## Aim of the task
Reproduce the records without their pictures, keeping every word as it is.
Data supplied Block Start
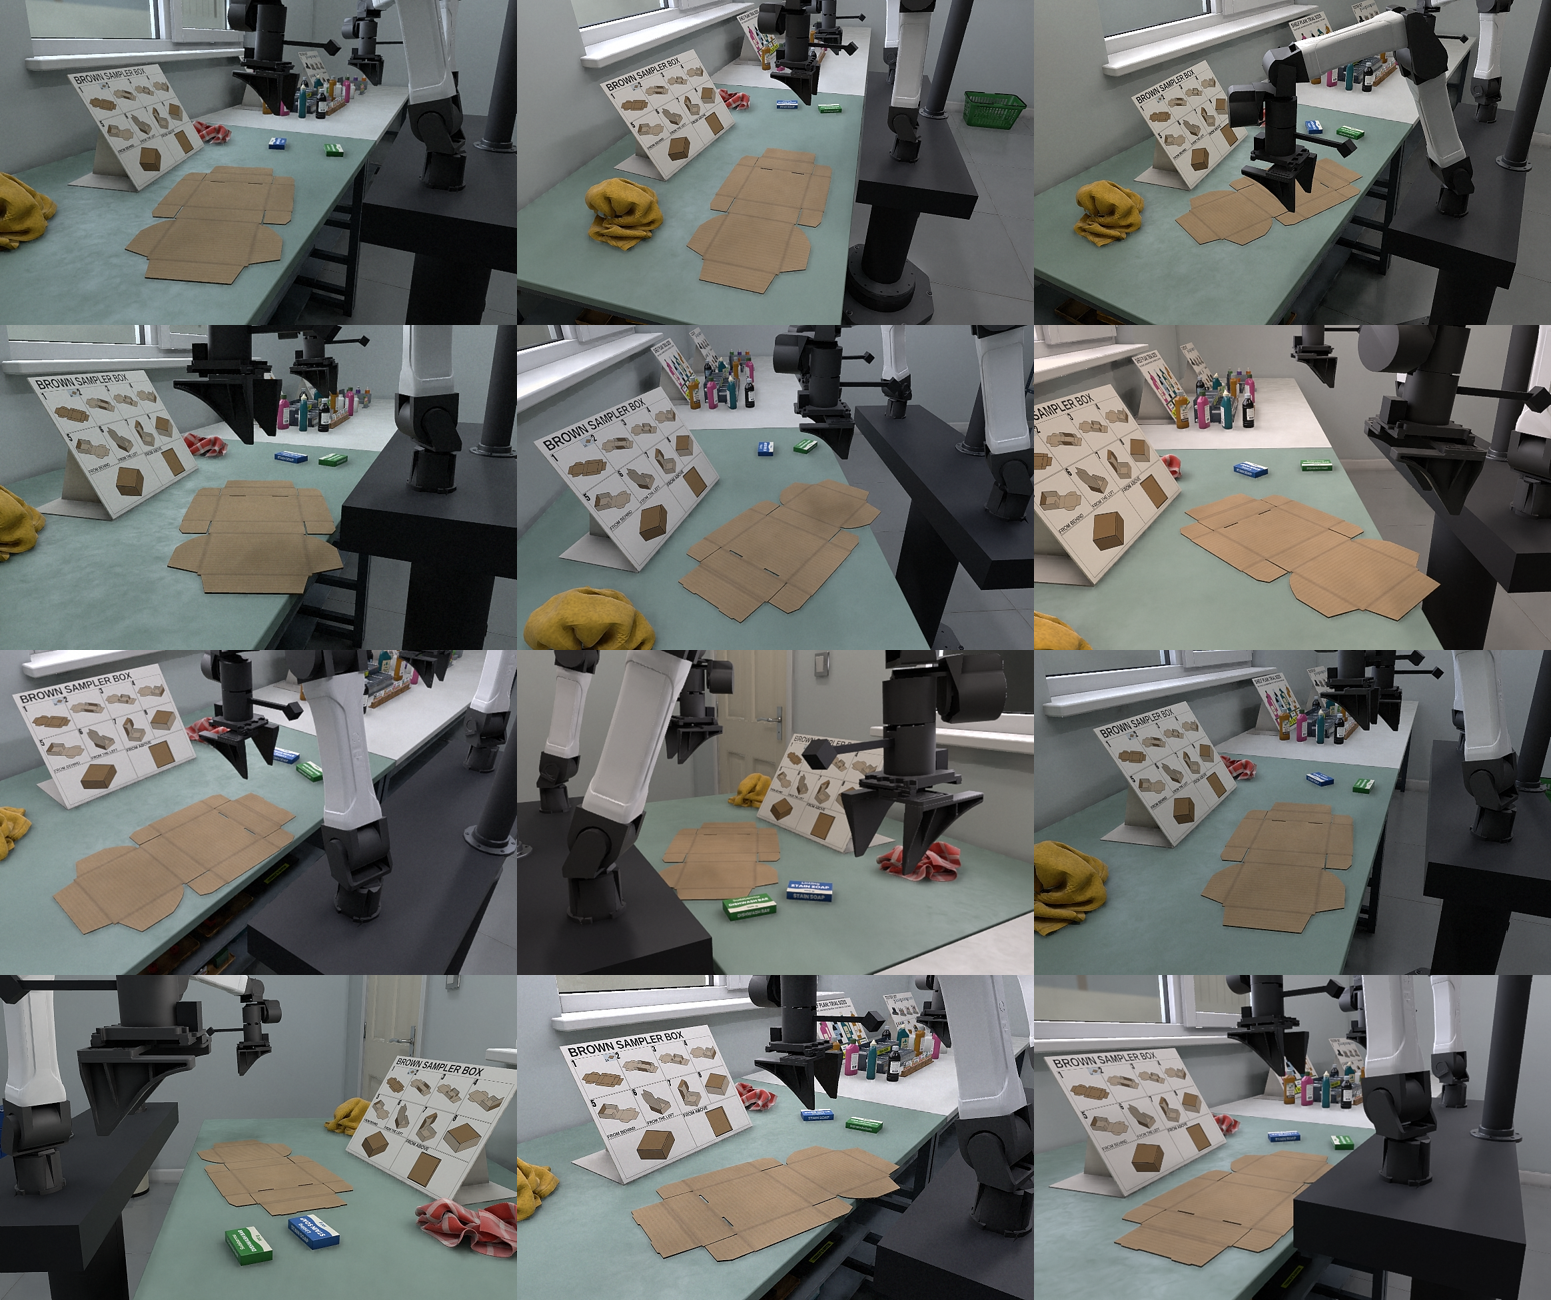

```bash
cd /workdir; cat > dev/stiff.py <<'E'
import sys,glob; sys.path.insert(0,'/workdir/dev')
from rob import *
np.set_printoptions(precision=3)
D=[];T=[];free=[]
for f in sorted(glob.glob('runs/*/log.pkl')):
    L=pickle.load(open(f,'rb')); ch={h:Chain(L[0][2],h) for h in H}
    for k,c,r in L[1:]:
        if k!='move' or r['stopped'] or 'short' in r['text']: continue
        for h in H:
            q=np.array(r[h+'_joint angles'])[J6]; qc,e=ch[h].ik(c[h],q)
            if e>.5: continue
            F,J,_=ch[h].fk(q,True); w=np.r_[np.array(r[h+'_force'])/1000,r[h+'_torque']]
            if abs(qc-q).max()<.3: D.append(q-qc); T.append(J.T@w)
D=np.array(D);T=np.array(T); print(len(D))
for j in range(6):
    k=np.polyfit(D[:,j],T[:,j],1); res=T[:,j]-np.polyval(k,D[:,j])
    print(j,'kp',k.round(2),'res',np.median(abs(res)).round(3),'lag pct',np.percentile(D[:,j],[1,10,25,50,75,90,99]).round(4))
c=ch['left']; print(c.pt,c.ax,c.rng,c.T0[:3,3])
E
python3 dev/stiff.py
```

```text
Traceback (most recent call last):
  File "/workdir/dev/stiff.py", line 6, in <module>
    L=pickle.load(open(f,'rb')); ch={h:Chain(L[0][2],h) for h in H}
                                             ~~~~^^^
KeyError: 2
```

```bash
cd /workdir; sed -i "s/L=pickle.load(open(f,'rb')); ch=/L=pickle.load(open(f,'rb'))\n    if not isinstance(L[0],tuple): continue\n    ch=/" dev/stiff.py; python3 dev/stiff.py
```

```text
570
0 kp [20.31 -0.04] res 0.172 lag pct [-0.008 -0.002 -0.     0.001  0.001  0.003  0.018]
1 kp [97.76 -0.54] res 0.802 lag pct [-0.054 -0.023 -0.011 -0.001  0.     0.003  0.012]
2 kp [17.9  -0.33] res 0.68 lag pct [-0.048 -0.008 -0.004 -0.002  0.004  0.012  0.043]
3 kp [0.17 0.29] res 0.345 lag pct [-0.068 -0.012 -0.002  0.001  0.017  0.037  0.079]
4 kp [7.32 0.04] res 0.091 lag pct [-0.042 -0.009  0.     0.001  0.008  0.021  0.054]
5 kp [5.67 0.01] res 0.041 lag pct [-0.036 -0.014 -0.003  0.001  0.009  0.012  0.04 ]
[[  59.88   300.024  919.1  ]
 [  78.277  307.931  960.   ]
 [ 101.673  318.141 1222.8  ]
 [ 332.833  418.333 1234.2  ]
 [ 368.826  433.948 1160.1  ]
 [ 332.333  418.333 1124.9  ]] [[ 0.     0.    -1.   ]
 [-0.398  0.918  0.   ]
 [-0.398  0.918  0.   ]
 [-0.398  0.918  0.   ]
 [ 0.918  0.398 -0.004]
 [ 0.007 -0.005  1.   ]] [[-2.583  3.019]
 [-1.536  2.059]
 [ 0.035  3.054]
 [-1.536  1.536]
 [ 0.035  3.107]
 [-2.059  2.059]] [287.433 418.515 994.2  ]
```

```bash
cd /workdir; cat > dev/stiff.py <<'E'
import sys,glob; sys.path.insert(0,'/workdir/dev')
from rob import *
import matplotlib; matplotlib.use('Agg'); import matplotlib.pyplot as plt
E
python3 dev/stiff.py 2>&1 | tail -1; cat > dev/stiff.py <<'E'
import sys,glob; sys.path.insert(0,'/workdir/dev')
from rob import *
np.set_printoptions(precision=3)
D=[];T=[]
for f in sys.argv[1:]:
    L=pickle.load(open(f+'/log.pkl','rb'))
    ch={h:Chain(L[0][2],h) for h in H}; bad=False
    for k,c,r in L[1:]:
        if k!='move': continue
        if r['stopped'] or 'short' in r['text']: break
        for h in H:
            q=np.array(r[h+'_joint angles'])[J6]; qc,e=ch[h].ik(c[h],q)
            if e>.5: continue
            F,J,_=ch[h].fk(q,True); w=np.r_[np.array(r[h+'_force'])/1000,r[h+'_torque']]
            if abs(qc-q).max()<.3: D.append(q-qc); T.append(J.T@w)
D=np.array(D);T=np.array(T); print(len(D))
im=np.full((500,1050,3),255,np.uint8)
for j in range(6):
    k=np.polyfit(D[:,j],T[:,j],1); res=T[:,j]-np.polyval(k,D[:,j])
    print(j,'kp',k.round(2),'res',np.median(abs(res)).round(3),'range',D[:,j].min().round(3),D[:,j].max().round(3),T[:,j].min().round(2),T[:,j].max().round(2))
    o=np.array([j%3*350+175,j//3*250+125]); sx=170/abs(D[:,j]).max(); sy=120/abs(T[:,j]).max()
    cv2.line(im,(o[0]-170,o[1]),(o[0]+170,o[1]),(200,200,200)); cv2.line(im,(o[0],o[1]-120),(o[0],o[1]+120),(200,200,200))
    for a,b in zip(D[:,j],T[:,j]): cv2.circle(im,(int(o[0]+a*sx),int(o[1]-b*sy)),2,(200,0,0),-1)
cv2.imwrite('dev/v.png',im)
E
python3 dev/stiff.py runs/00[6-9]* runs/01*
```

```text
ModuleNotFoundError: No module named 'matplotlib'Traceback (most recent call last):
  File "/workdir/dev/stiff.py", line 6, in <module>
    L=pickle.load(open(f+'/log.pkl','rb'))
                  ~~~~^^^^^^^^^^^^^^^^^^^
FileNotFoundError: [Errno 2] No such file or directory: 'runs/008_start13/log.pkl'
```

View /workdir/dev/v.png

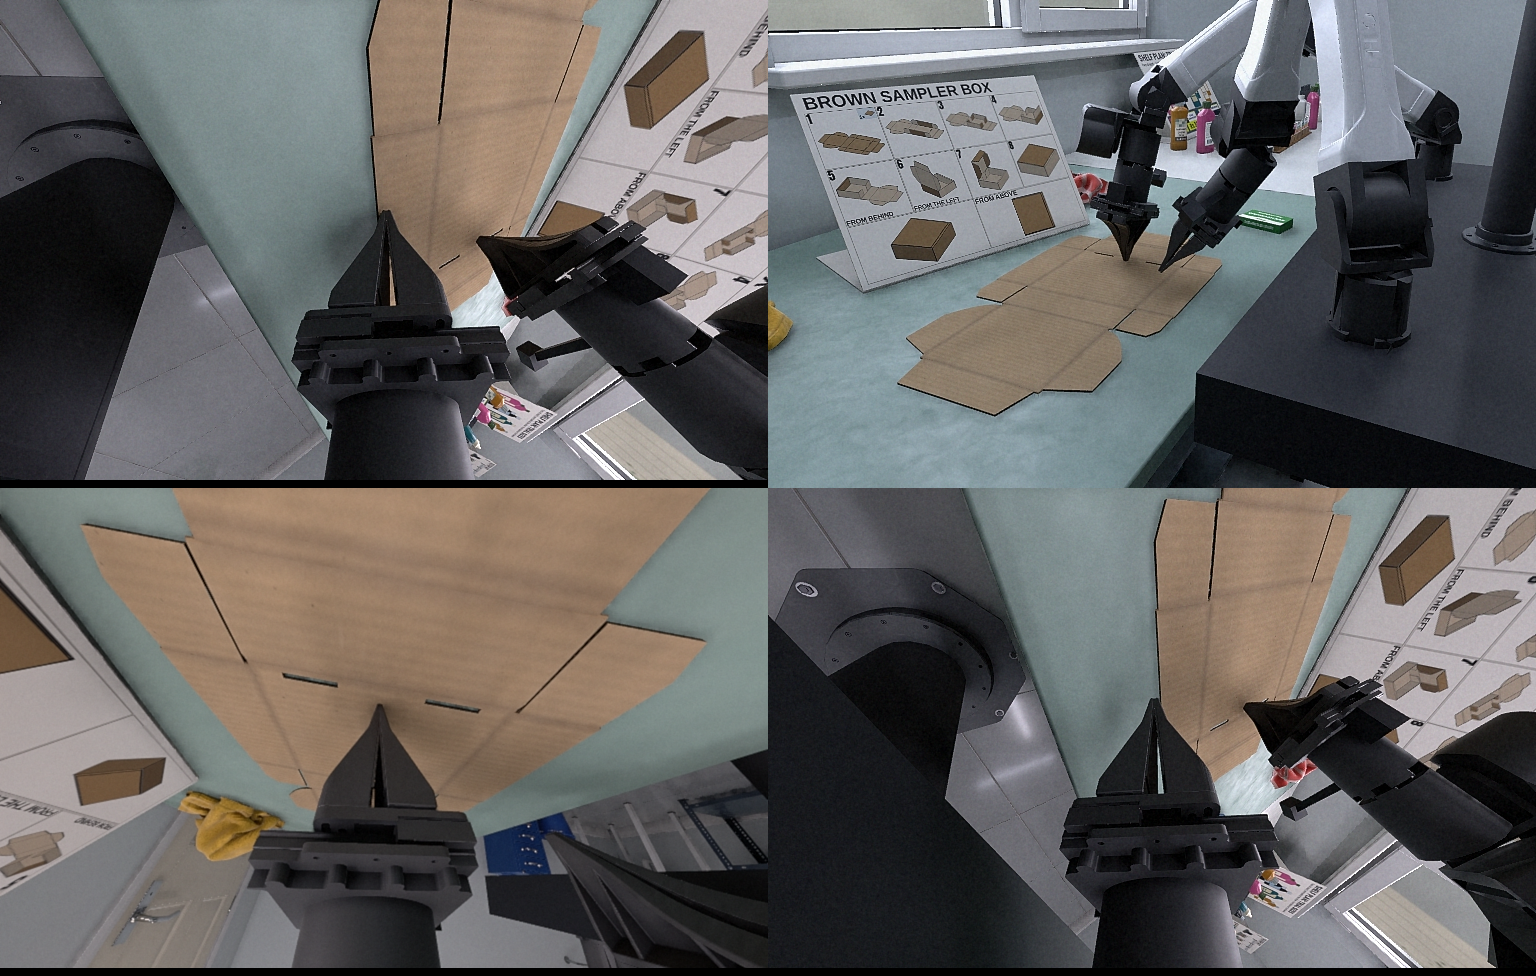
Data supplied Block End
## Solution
```bash
cd /workdir; cat > dev/stiff.py <<'E'
import sys,glob; sys.path.insert(0,'/workdir/dev')
from rob import *
np.set_printoptions(precision=3)
D=[];T=[];free=[]
for f in sorted(glob.glob('runs/*/log.pkl')):
    L=pickle.load(open(f,'rb')); ch={h:Chain(L[0][2],h) for h in H}
    for k,c,r in L[1:]:
        if k!='move' or r['stopped'] or 'short' in r['text']: continue
        for h in H:
            q=np.array(r[h+'_joint angles'])[J6]; qc,e=ch[h].ik(c[h],q)
            if e>.5: continue
            F,J,_=ch[h].fk(q,True); w=np.r_[np.array(r[h+'_force'])/1000,r[h+'_torque']]
            if abs(qc-q).max()<.3: D.append(q-qc); T.append(J.T@w)
D=np.array(D);T=np.array(T); print(len(D))
for j in range(6):
    k=np.polyfit(D[:,j],T[:,j],1); res=T[:,j]-np.polyval(k,D[:,j])
    print(j,'kp',k.round(2),'res',np.median(abs(res)).round(3),'lag pct',np.percentile(D[:,j],[1,10,25,50,75,90,99]).round(4))
c=ch['left']; print(c.pt,c.ax,c.rng,c.T0[:3,3])
E
python3 dev/stiff.py
```

```text
Traceback (most recent call last):
  File "/workdir/dev/stiff.py", line 6, in <module>
    L=pickle.load(open(f,'rb')); ch={h:Chain(L[0][2],h) for h in H}
                                             ~~~~^^^
KeyError: 2
```

```bash
cd /workdir; sed -i "s/L=pickle.load(open(f,'rb')); ch=/L=pickle.load(open(f,'rb'))\n    if not isinstance(L[0],tuple): continue\n    ch=/" dev/stiff.py; python3 dev/stiff.py
```

```text
570
0 kp [20.31 -0.04] res 0.172 lag pct [-0.008 -0.002 -0.     0.001  0.001  0.003  0.018]
1 kp [97.76 -0.54] res 0.802 lag pct [-0.054 -0.023 -0.011 -0.001  0.     0.003  0.012]
2 kp [17.9  -0.33] res 0.68 lag pct [-0.048 -0.008 -0.004 -0.002  0.004  0.012  0.043]
3 kp [0.17 0.29] res 0.345 lag pct [-0.068 -0.012 -0.002  0.001  0.017  0.037  0.079]
4 kp [7.32 0.04] res 0.091 lag pct [-0.042 -0.009  0.     0.001  0.008  0.021  0.054]
5 kp [5.67 0.01] res 0.041 lag pct [-0.036 -0.014 -0.003  0.001  0.009  0.012  0.04 ]
[[  59.88   300.024  919.1  ]
 [  78.277  307.931  960.   ]
 [ 101.673  318.141 1222.8  ]
 [ 332.833  418.333 1234.2  ]
 [ 368.826  433.948 1160.1  ]
 [ 332.333  418.333 1124.9  ]] [[ 0.     0.    -1.   ]
 [-0.398  0.918  0.   ]
 [-0.398  0.918  0.   ]
 [-0.398  0.918  0.   ]
 [ 0.918  0.398 -0.004]
 [ 0.007 -0.005  1.   ]] [[-2.583  3.019]
 [-1.536  2.059]
 [ 0.035  3.054]
 [-1.536  1.536]
 [ 0.035  3.107]
 [-2.059  2.059]] [287.433 418.515 994.2  ]
```

```bash
cd /workdir; cat > dev/stiff.py <<'E'
import sys,glob; sys.path.insert(0,'/workdir/dev')
from rob import *
import matplotlib; matplotlib.use('Agg'); import matplotlib.pyplot as plt
E
python3 dev/stiff.py 2>&1 | tail -1; cat > dev/stiff.py <<'E'
import sys,glob; sys.path.insert(0,'/workdir/dev')
from rob import *
np.set_printoptions(precision=3)
D=[];T=[]
for f in sys.argv[1:]:
    L=pickle.load(open(f+'/log.pkl','rb'))
    ch={h:Chain(L[0][2],h) for h in H}; bad=False
    for k,c,r in L[1:]:
        if k!='move': continue
        if r['stopped'] or 'short' in r['text']: break
        for h in H:
            q=np.array(r[h+'_joint angles'])[J6]; qc,e=ch[h].ik(c[h],q)
            if e>.5: continue
            F,J,_=ch[h].fk(q,True); w=np.r_[np.array(r[h+'_force'])/1000,r[h+'_torque']]
            if abs(qc-q).max()<.3: D.append(q-qc); T.append(J.T@w)
D=np.array(D);T=np.array(T); print(len(D))
im=np.full((500,1050,3),255,np.uint8)
for j in range(6):
    k=np.polyfit(D[:,j],T[:,j],1); res=T[:,j]-np.polyval(k,D[:,j])
    print(j,'kp',k.round(2),'res',np.median(abs(res)).round(3),'range',D[:,j].min().round(3),D[:,j].max().round(3),T[:,j].min().round(2),T[:,j].max().round(2))
    o=np.array([j%3*350+175,j//3*250+125]); sx=170/abs(D[:,j]).max(); sy=120/abs(T[:,j]).max()
    cv2.line(im,(o[0]-170,o[1]),(o[0]+170,o[1]),(200,200,200)); cv2.line(im,(o[0],o[1]-120),(o[0],o[1]+120),(200,200,200))
    for a,b in zip(D[:,j],T[:,j]): cv2.circle(im,(int(o[0]+a*sx),int(o[1]-b*sy)),2,(200,0,0),-1)
cv2.imwrite('dev/v.png',im)
E
python3 dev/stiff.py runs/00[6-9]* runs/01*
```

```text
ModuleNotFoundError: No module named 'matplotlib'Traceback (most recent call last):
  File "/workdir/dev/stiff.py", line 6, in <module>
    L=pickle.load(open(f+'/log.pkl','rb'))
                  ~~~~^^^^^^^^^^^^^^^^^^^
FileNotFoundError: [Errno 2] No such file or directory: 'runs/008_start13/log.pkl'
```

View /workdir/dev/v.png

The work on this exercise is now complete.